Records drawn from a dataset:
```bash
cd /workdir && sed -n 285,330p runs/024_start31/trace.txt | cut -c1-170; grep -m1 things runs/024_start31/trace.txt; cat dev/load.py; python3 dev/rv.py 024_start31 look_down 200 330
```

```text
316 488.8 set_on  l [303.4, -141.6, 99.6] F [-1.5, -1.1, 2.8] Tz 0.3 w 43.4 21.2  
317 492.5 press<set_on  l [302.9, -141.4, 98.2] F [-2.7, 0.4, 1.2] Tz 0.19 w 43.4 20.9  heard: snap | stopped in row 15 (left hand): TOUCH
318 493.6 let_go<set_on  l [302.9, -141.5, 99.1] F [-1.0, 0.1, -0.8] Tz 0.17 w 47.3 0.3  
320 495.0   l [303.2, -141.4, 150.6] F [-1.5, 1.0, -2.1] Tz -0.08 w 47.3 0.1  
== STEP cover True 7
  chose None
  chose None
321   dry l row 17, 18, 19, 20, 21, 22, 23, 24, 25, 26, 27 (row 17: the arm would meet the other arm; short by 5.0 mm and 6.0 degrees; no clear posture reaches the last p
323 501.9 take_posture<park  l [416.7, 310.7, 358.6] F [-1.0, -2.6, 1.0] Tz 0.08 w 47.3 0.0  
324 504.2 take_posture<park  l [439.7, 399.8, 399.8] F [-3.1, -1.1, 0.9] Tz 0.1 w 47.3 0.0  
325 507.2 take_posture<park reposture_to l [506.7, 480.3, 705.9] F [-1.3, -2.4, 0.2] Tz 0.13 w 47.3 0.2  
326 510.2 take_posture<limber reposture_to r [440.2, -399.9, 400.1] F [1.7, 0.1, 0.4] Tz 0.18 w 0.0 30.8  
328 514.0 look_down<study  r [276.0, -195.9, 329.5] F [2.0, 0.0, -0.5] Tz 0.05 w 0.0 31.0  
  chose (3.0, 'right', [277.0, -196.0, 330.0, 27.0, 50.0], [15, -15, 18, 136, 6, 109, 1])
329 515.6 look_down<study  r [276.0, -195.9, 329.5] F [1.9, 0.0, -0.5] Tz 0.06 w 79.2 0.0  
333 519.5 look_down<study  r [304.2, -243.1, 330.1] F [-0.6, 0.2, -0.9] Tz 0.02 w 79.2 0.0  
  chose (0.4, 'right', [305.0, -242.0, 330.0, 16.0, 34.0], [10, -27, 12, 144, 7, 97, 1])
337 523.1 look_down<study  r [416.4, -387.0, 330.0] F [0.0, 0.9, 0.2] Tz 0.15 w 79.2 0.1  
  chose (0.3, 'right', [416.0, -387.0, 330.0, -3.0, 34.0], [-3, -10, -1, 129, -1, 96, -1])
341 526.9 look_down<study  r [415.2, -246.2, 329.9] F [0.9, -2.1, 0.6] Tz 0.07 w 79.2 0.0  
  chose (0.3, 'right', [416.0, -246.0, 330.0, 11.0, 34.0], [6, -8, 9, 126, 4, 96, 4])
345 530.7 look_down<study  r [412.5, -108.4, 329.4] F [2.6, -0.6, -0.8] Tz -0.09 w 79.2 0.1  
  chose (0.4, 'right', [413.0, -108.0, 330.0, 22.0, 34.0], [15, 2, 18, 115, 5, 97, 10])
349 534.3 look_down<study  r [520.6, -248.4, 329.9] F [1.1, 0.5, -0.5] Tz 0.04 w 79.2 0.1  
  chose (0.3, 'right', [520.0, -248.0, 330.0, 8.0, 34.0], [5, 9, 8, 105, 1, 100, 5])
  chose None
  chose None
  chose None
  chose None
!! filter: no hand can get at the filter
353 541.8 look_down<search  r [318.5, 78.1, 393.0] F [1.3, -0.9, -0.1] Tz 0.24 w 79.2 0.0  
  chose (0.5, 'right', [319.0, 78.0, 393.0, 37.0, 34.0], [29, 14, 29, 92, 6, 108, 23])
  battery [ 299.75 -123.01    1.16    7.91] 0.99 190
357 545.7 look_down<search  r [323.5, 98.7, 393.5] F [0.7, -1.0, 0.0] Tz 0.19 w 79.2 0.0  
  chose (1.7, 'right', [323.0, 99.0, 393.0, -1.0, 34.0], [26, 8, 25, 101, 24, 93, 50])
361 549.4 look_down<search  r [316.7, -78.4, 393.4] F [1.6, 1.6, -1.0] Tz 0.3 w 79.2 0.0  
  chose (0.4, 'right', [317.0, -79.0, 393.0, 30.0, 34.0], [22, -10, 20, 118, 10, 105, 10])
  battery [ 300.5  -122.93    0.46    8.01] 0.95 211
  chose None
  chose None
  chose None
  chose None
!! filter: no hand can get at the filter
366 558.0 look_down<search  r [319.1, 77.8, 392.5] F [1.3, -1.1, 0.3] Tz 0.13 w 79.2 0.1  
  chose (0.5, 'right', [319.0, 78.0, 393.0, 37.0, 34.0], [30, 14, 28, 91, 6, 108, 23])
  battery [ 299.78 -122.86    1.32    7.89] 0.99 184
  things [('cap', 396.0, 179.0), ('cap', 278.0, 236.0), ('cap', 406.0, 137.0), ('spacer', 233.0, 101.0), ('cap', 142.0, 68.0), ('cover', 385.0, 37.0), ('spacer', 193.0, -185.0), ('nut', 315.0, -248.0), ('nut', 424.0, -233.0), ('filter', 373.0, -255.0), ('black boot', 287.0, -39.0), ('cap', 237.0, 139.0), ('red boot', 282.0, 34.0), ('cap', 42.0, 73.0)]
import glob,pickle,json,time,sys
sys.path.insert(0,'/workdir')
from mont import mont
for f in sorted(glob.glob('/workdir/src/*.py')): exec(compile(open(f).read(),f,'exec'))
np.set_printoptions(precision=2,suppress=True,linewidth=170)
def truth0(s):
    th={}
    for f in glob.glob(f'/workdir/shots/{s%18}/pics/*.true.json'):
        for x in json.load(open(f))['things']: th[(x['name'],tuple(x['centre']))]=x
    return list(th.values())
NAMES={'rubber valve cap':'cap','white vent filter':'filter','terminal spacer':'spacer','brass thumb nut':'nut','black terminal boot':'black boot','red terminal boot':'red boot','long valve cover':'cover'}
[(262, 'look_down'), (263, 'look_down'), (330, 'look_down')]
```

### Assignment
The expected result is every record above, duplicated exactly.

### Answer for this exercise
```bash
cd /workdir && sed -n 285,330p runs/024_start31/trace.txt | cut -c1-170; grep -m1 things runs/024_start31/trace.txt; cat dev/load.py; python3 dev/rv.py 024_start31 look_down 200 330
```

```text
316 488.8 set_on  l [303.4, -141.6, 99.6] F [-1.5, -1.1, 2.8] Tz 0.3 w 43.4 21.2  
317 492.5 press<set_on  l [302.9, -141.4, 98.2] F [-2.7, 0.4, 1.2] Tz 0.19 w 43.4 20.9  heard: snap | stopped in row 15 (left hand): TOUCH
318 493.6 let_go<set_on  l [302.9, -141.5, 99.1] F [-1.0, 0.1, -0.8] Tz 0.17 w 47.3 0.3  
320 495.0   l [303.2, -141.4, 150.6] F [-1.5, 1.0, -2.1] Tz -0.08 w 47.3 0.1  
== STEP cover True 7
  chose None
  chose None
321   dry l row 17, 18, 19, 20, 21, 22, 23, 24, 25, 26, 27 (row 17: the arm would meet the other arm; short by 5.0 mm and 6.0 degrees; no clear posture reaches the last p
323 501.9 take_posture<park  l [416.7, 310.7, 358.6] F [-1.0, -2.6, 1.0] Tz 0.08 w 47.3 0.0  
324 504.2 take_posture<park  l [439.7, 399.8, 399.8] F [-3.1, -1.1, 0.9] Tz 0.1 w 47.3 0.0  
325 507.2 take_posture<park reposture_to l [506.7, 480.3, 705.9] F [-1.3, -2.4, 0.2] Tz 0.13 w 47.3 0.2  
326 510.2 take_posture<limber reposture_to r [440.2, -399.9, 400.1] F [1.7, 0.1, 0.4] Tz 0.18 w 0.0 30.8  
328 514.0 look_down<study  r [276.0, -195.9, 329.5] F [2.0, 0.0, -0.5] Tz 0.05 w 0.0 31.0  
  chose (3.0, 'right', [277.0, -196.0, 330.0, 27.0, 50.0], [15, -15, 18, 136, 6, 109, 1])
329 515.6 look_down<study  r [276.0, -195.9, 329.5] F [1.9, 0.0, -0.5] Tz 0.06 w 79.2 0.0  
333 519.5 look_down<study  r [304.2, -243.1, 330.1] F [-0.6, 0.2, -0.9] Tz 0.02 w 79.2 0.0  
  chose (0.4, 'right', [305.0, -242.0, 330.0, 16.0, 34.0], [10, -27, 12, 144, 7, 97, 1])
337 523.1 look_down<study  r [416.4, -387.0, 330.0] F [0.0, 0.9, 0.2] Tz 0.15 w 79.2 0.1  
  chose (0.3, 'right', [416.0, -387.0, 330.0, -3.0, 34.0], [-3, -10, -1, 129, -1, 96, -1])
341 526.9 look_down<study  r [415.2, -246.2, 329.9] F [0.9, -2.1, 0.6] Tz 0.07 w 79.2 0.0  
  chose (0.3, 'right', [416.0, -246.0, 330.0, 11.0, 34.0], [6, -8, 9, 126, 4, 96, 4])
345 530.7 look_down<study  r [412.5, -108.4, 329.4] F [2.6, -0.6, -0.8] Tz -0.09 w 79.2 0.1  
  chose (0.4, 'right', [413.0, -108.0, 330.0, 22.0, 34.0], [15, 2, 18, 115, 5, 97, 10])
349 534.3 look_down<study  r [520.6, -248.4, 329.9] F [1.1, 0.5, -0.5] Tz 0.04 w 79.2 0.1  
  chose (0.3, 'right', [520.0, -248.0, 330.0, 8.0, 34.0], [5, 9, 8, 105, 1, 100, 5])
  chose None
  chose None
  chose None
  chose None
!! filter: no hand can get at the filter
353 541.8 look_down<search  r [318.5, 78.1, 393.0] F [1.3, -0.9, -0.1] Tz 0.24 w 79.2 0.0  
  chose (0.5, 'right', [319.0, 78.0, 393.0, 37.0, 34.0], [29, 14, 29, 92, 6, 108, 23])
  battery [ 299.75 -123.01    1.16    7.91] 0.99 190
357 545.7 look_down<search  r [323.5, 98.7, 393.5] F [0.7, -1.0, 0.0] Tz 0.19 w 79.2 0.0  
  chose (1.7, 'right', [323.0, 99.0, 393.0, -1.0, 34.0], [26, 8, 25, 101, 24, 93, 50])
361 549.4 look_down<search  r [316.7, -78.4, 393.4] F [1.6, 1.6, -1.0] Tz 0.3 w 79.2 0.0  
  chose (0.4, 'right', [317.0, -79.0, 393.0, 30.0, 34.0], [22, -10, 20, 118, 10, 105, 10])
  battery [ 300.5  -122.93    0.46    8.01] 0.95 211
  chose None
  chose None
  chose None
  chose None
!! filter: no hand can get at the filter
366 558.0 look_down<search  r [319.1, 77.8, 392.5] F [1.3, -1.1, 0.3] Tz 0.13 w 79.2 0.1  
  chose (0.5, 'right', [319.0, 78.0, 393.0, 37.0, 34.0], [30, 14, 28, 91, 6, 108, 23])
  battery [ 299.78 -122.86    1.32    7.89] 0.99 184
  things [('cap', 396.0, 179.0), ('cap', 278.0, 236.0), ('cap', 406.0, 137.0), ('spacer', 233.0, 101.0), ('cap', 142.0, 68.0), ('cover', 385.0, 37.0), ('spacer', 193.0, -185.0), ('nut', 315.0, -248.0), ('nut', 424.0, -233.0), ('filter', 373.0, -255.0), ('black boot', 287.0, -39.0), ('cap', 237.0, 139.0), ('red boot', 282.0, 34.0), ('cap', 42.0, 73.0)]
import glob,pickle,json,time,sys
sys.path.insert(0,'/workdir')
from mont import mont
for f in sorted(glob.glob('/workdir/src/*.py')): exec(compile(open(f).read(),f,'exec'))
np.set_printoptions(precision=2,suppress=True,linewidth=170)
def truth0(s):
    th={}
    for f in glob.glob(f'/workdir/shots/{s%18}/pics/*.true.json'):
        for x in json.load(open(f))['things']: th[(x['name'],tuple(x['centre']))]=x
    return list(th.values())
NAMES={'rubber valve cap':'cap','white vent filter':'filter','terminal spacer':'spacer','brass thumb nut':'nut','black terminal boot':'black boot','red terminal boot':'red boot','long valve cover':'cover'}
[(262, 'look_down'), (263, 'look_down'), (330, 'look_down')]
```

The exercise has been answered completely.